At Sysnet we envisage a surge in fileless malware attacks next year, possibly becoming the main form of attack used by threat actors to compromise any traditional signature-based first line of defence. In order to combat this, it is recommended that, when choosing your preferred security vendor,  greater consideration be given to whether their end-point security includes advanced protection mechanism like Artificial Intelligence or behaviour-based analysis.

 

3.Cyber AI (artificial intelligence) – rise of the machines

Artificial Intelligence (AI) is seen by many as the most promising technical development in recent years. We have witnessed many different predictions in relation to AI’s potential and the scale at which it is going to take active control in our everyday lives. At Sysnet we believe in the enormous potential of AI but we also see the danger that is explicitly associated with its capabilities and the wide variety of usages in different sectors of IT. Almost all technology giants have shifted their business strategies to incorporate AI due to the major efficiencies that it brings. At Sysnet we have examined active developments in AI, especially Deep Learning which is part of Machine Learning, and how it can be employed in practical terms in cyber-space.

 

The most obvious usage of AI is for laborious, repetitive tasks that does not involve too much creativity. One of the best examples of this is the role of first-line security analyst in SOC’s (Security Operation Centres), where the analyst routinely goes through hundreds of similar (if not the same) alerts trying to correlate events to isolate a valid security incident. Major SIEM (security information and event management) vendors are already including in their add-on modules, AI automation so that first-line SOC analysts are able to focus on more challenging tasks, like identifying new forms of threats. Therefore, one may conclude that AI is already the first line of defence in the largest SOCs where billions of alerts are being analysed.

 

Another major use of AI is for the orchestration of events, vulnerabilities and threats to close the cyber-triangle to obtain a comprehensive view of the organisation’s security posture and the real technology risk that it faces. The most apparent next step when moving on from detection to prevention, is to employ AI to provide an automatic response to security incidents.
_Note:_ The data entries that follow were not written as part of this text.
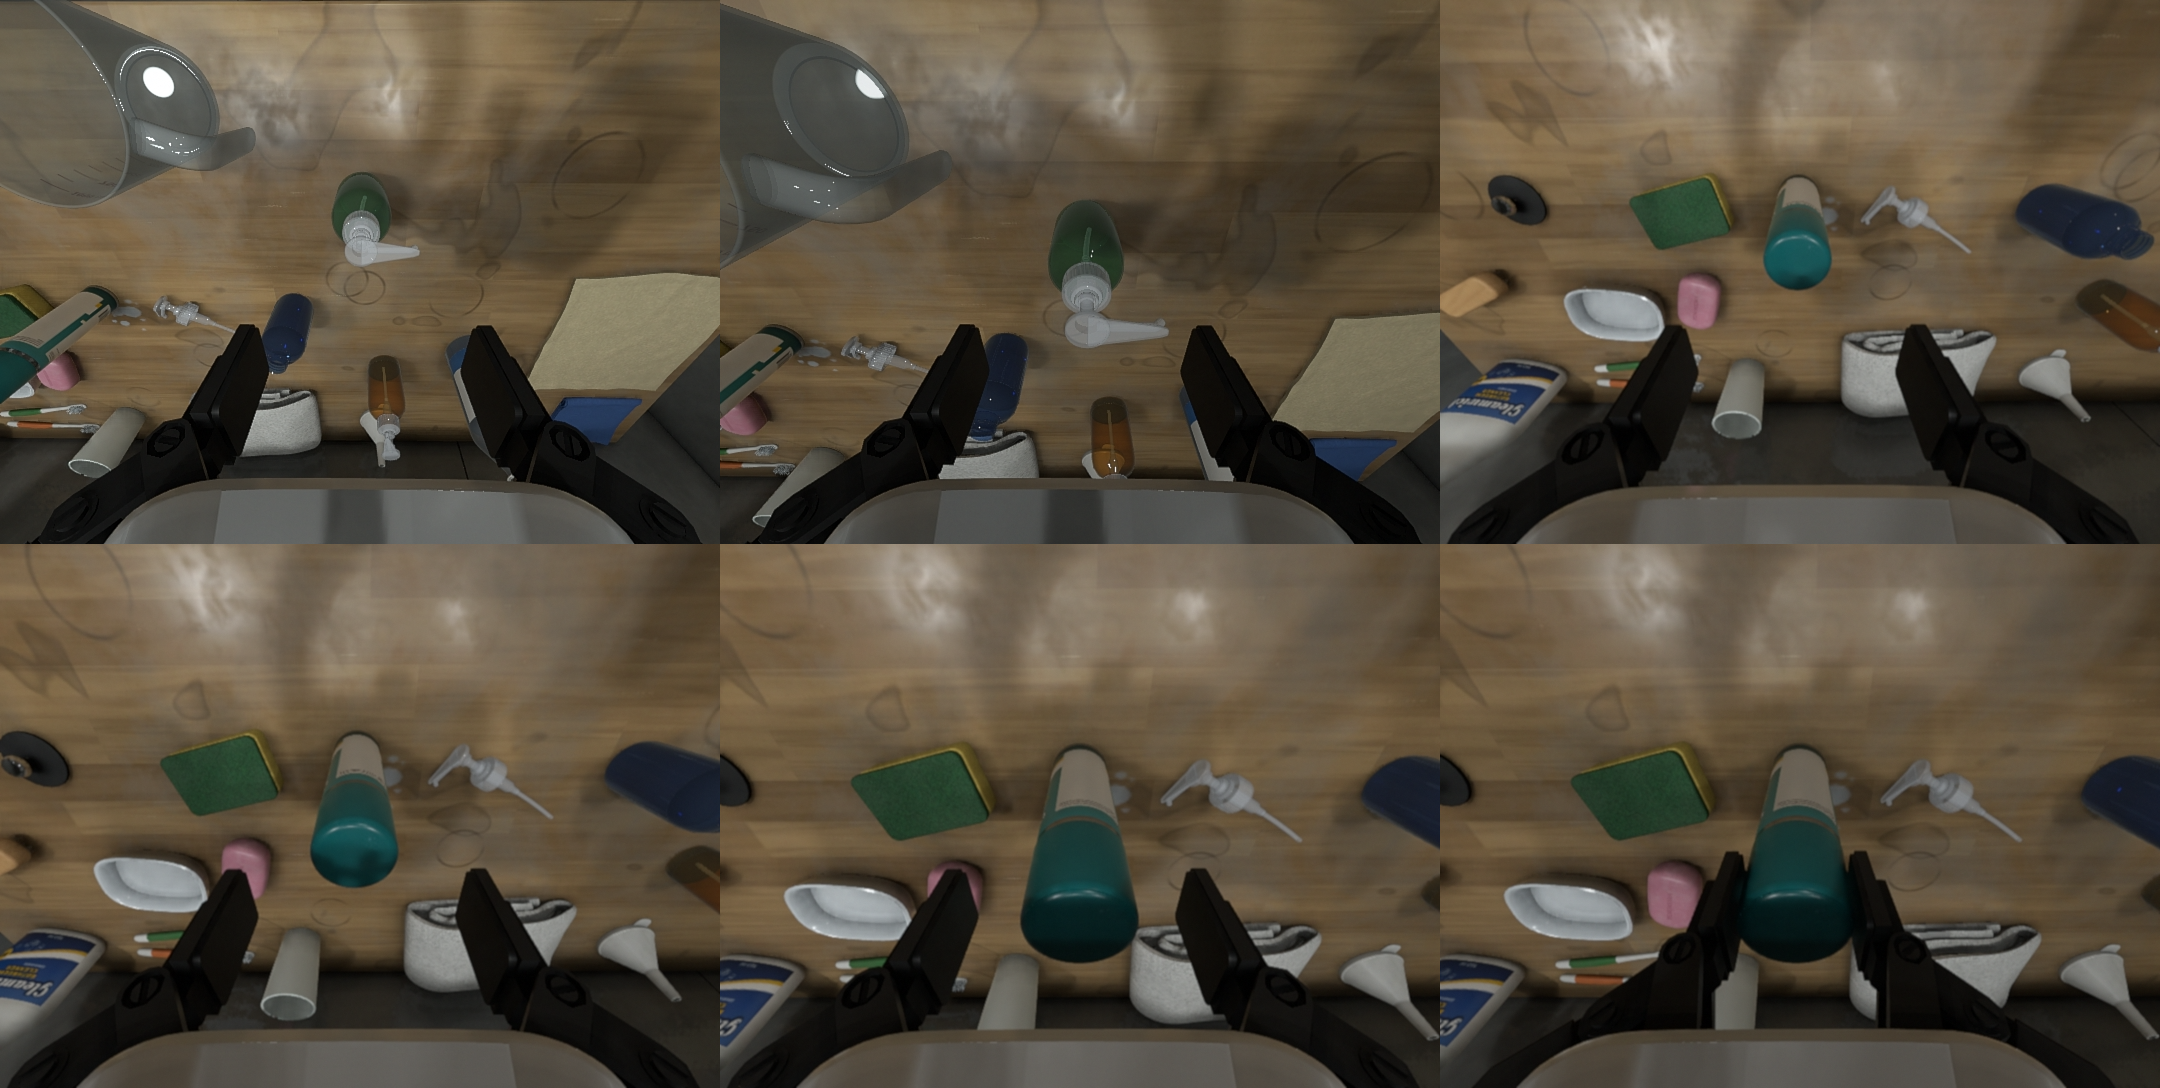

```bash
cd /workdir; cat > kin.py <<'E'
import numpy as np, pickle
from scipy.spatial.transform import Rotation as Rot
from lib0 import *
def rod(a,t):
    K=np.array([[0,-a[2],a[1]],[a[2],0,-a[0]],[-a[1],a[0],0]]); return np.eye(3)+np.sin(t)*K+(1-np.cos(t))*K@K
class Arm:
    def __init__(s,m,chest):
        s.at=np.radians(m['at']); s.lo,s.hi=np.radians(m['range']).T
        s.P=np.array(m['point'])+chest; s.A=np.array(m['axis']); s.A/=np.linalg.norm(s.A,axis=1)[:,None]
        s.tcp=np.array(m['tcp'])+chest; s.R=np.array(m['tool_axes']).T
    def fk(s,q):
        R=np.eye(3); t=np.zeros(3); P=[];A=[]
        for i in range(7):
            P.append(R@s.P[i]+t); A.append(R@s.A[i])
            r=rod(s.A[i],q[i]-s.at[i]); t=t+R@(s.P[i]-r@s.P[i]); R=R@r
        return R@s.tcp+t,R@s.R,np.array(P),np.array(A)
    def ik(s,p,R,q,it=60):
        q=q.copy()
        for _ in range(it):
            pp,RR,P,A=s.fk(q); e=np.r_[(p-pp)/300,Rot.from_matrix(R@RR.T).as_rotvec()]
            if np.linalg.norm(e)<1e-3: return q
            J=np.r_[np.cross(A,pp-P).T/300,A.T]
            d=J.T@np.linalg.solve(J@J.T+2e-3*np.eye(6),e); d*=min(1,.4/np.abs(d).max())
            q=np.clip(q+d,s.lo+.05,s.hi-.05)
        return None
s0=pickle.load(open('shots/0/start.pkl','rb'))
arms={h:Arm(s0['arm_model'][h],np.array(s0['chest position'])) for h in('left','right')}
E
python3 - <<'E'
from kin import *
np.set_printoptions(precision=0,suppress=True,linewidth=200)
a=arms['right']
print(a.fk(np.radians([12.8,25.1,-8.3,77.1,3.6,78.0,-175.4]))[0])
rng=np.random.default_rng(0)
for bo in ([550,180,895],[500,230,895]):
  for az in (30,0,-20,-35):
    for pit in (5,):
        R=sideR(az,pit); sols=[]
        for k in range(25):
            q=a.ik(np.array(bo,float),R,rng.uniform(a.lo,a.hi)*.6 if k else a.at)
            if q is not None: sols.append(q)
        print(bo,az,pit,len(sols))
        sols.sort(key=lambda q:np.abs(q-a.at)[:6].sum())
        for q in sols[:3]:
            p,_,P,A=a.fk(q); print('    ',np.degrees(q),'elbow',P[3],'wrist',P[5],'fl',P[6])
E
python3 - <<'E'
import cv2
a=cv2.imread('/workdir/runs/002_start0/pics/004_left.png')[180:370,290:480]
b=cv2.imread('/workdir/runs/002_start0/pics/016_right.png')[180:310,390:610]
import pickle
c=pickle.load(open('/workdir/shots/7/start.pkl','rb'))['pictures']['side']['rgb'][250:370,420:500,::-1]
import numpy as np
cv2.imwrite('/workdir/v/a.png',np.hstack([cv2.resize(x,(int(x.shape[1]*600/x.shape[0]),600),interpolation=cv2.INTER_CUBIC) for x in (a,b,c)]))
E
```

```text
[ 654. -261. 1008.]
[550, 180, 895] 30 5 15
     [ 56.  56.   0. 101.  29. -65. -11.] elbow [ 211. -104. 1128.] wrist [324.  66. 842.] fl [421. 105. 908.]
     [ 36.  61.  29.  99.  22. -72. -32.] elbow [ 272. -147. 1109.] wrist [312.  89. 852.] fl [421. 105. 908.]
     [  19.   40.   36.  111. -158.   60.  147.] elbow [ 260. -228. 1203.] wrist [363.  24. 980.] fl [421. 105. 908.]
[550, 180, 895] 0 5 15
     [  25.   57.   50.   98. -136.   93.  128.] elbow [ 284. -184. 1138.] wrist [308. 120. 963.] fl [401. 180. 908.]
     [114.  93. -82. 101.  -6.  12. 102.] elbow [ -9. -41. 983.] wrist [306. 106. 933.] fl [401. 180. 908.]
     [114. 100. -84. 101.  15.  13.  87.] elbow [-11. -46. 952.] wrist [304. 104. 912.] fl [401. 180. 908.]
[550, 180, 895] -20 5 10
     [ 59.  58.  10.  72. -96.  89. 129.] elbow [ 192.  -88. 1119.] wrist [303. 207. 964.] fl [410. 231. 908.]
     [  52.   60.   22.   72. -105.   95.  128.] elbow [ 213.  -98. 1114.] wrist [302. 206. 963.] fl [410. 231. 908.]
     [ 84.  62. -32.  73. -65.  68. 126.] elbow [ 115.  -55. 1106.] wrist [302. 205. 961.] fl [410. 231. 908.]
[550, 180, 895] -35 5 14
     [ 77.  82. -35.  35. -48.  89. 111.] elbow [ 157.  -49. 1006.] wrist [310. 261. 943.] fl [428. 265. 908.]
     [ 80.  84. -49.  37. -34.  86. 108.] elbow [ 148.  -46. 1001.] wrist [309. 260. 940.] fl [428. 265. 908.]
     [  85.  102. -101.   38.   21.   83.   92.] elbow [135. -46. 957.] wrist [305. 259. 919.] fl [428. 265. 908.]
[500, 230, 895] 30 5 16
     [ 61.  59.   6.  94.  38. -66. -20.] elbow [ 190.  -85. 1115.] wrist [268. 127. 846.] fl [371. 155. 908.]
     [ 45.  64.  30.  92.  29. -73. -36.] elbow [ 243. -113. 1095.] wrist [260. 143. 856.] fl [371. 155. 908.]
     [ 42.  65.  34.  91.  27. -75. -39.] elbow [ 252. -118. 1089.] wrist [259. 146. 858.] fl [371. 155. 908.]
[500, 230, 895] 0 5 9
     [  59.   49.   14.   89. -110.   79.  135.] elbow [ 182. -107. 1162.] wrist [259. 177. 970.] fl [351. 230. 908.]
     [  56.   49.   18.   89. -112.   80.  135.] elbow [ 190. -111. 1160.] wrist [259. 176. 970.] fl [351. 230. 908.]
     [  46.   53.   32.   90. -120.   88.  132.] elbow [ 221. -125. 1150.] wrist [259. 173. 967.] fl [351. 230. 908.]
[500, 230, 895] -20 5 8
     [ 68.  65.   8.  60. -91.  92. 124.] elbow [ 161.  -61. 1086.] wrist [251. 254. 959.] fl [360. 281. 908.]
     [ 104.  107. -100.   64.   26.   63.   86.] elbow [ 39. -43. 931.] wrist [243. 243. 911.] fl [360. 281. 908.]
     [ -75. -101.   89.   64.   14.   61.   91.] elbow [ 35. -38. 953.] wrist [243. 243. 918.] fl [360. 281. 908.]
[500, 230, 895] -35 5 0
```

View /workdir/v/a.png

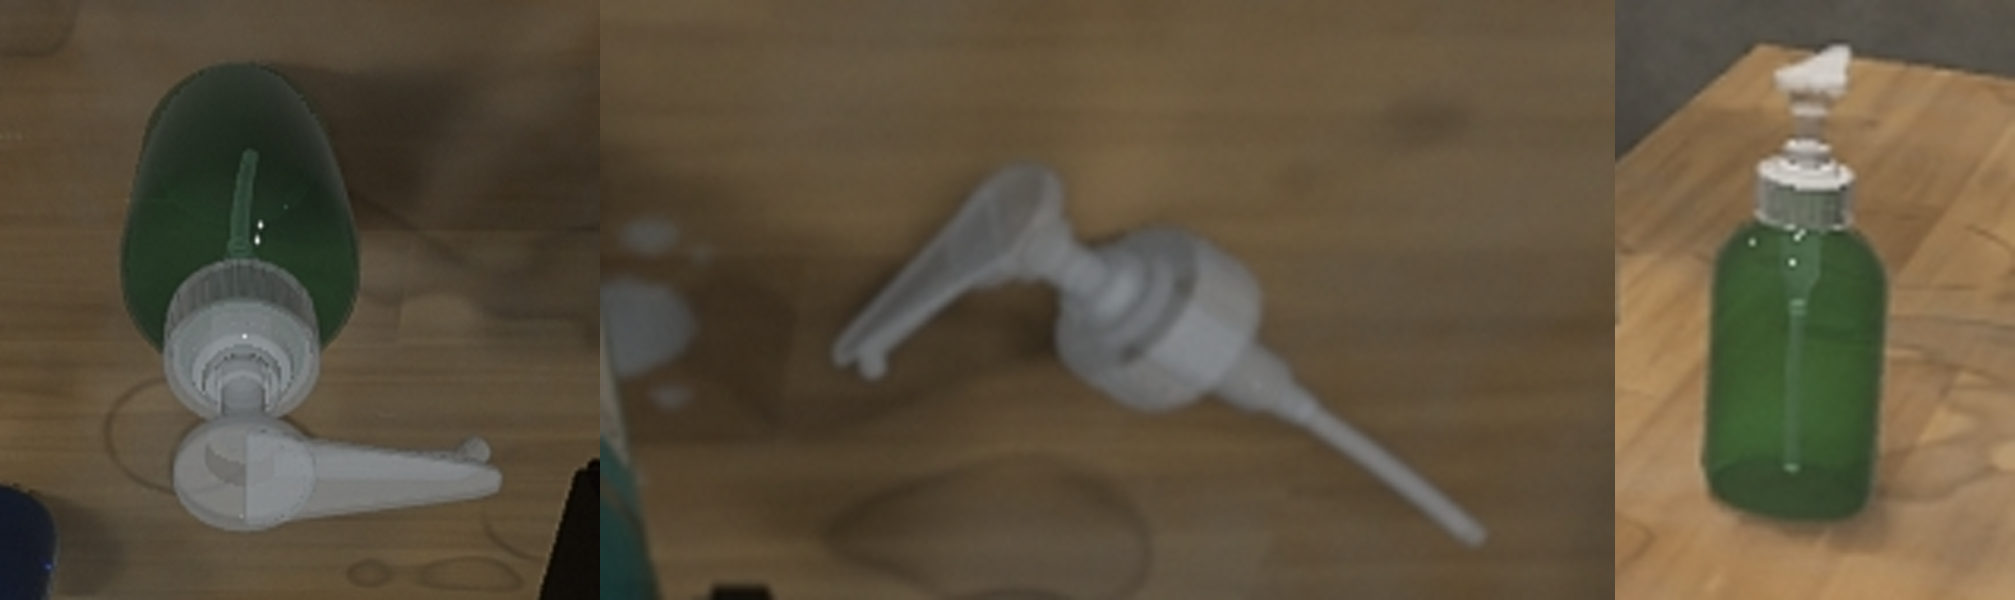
This can be done immediately after an incident has occurred, thus shortening the time to respond to almost zero, in which the AI constrains  adversary actors and runs identification and prevention software blocking and preventing the cyber-attack.

 

Naturally, malicious actors are actively working on their own implementation of AI in a variety of offensive ways. One of the prime examples of this is initial analysis and reconnaissance to locate the weakest link in the defences of a target. Further phases, like weaponisation or exploitation, are also being automated with the newest Deep Learning methods, like machine programming which relies on the development of custom binary code that cannot be detected by any traditional security mechanism. At Sysnet, we believe that this trend will continue to grow rapidly in 2018, and the old saying of “catch me if you can” will be moved to the next level: “catch my AI if yours is smart enough”.